What do Verizon, Farmers Insurance and Miami Children’s Hospital have in common? They garnered the first three spots on Training magazine’s 2012 ranking of the top 125 organizations that excel at employee development. Granted, the mean revenue of worldwide applicants for this prestigious award was $11.3 billion, and on average, each budgeted 4.5 percent of payroll toward “harnessing human capital.”Whether or not your company’s revenue is in the billion-dollar ballpark, don’t put a permanent hold on investing in your company’s future. Here, we identify seven affordable methods of increasing productivity with team building actions that can add value to your bottom line and show your team that you value them.
1. Budget it in. Effective employers have training budgets. Do they earmark 4.5 percent of payroll for them? Perhaps not, but if staff development is a line item in your budget, you will get it done. Finding talent can be tough. Once you find the right people, it’s worth the investment to foster talent. Properly trained employees have the confidence to quickly take the ball and run with it, saving time and resources.

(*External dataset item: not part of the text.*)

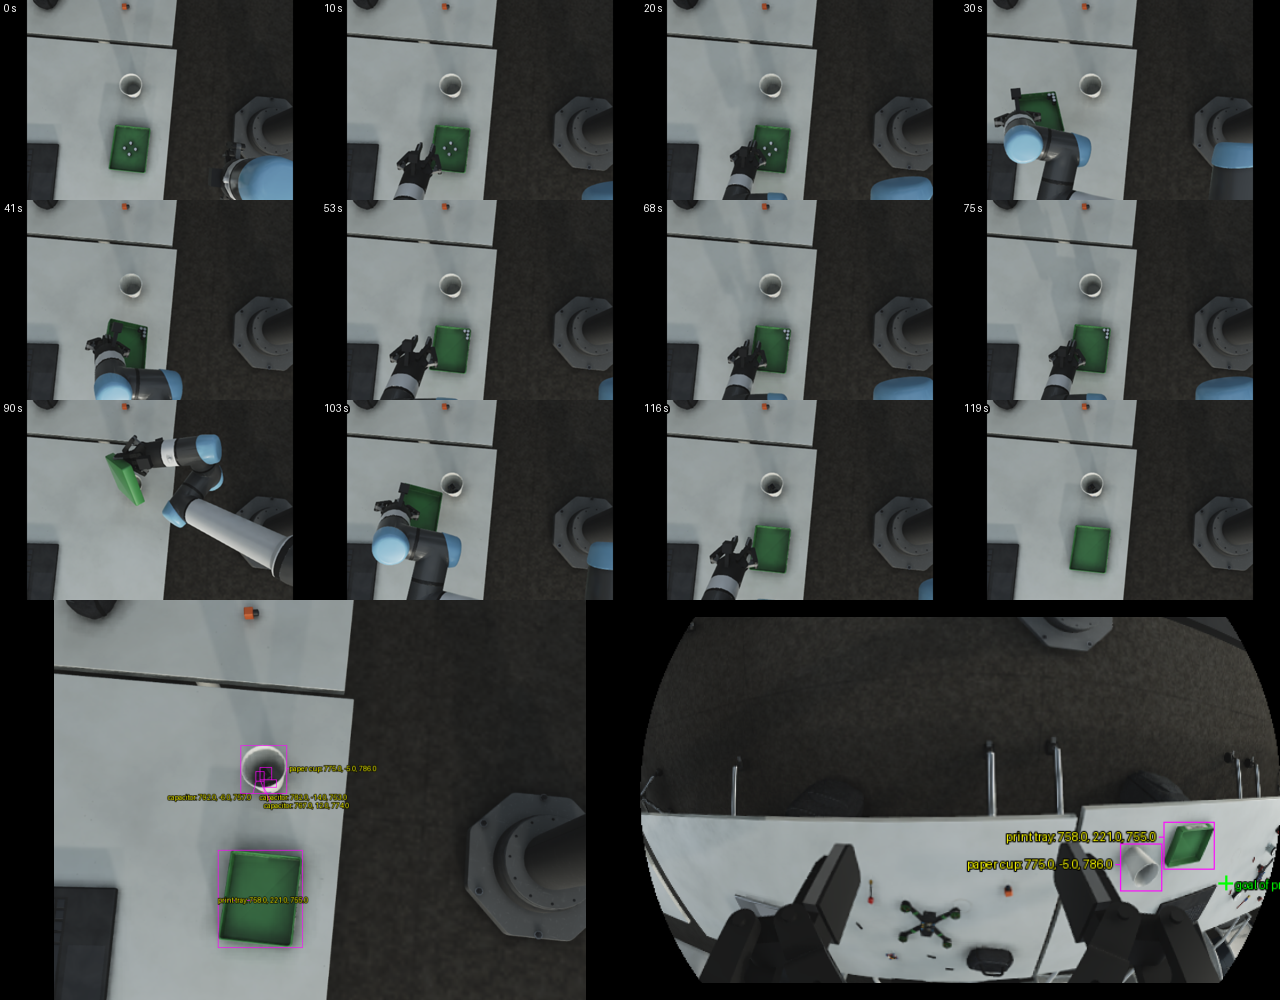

If your firm is operating on a shoestring budget, look into your chamber of commerce, state workforce commission, and industry associations. Some host brown bag lunch-and-learns, webinars and other free training events. Search the Internet for free video tutorials and low-cost certification programs. Invite speakers from industry associations—and don’t be surprised if they say yes. Professionals welcome opportunities to network and improve their speaking skills.
2. Mentor the newbies. Hiring a college graduate? Pair inexperienced or new employees with longtime staffers who can introduce them to wider circles within the company and answer questions. Mentoring advances a new hire’s understanding of company culture and offers experienced staff members the opportunity to develop leadership skills.
3. Take your lead from industry standards. Let industry accreditation requirements guide staff development initiatives. For example, the American Staffing Association (ASA) offers a Certified Staffing Professional™ program to certify staffing professionals’ knowledge of employment law. For recruiters who specialize in IT placements, the ASA provides the Technical Services Certified™ certification. Programs like these challenge professionals to illustrate competency through education, experience and examination. To retain the certification, the employee must complete continuing education activities on an ongoing basis. The built-in learning requirement helps participants grow over time.
4. Sponsor association memberships. Membership in professional organizations offers additional training and networking opportunities, and exchanging ideas with industry peers is invigorating. Examples of associations that offer career development, education and certification are the Association for Operations Management, Institute for Supply Management and National Association of Personnel Services.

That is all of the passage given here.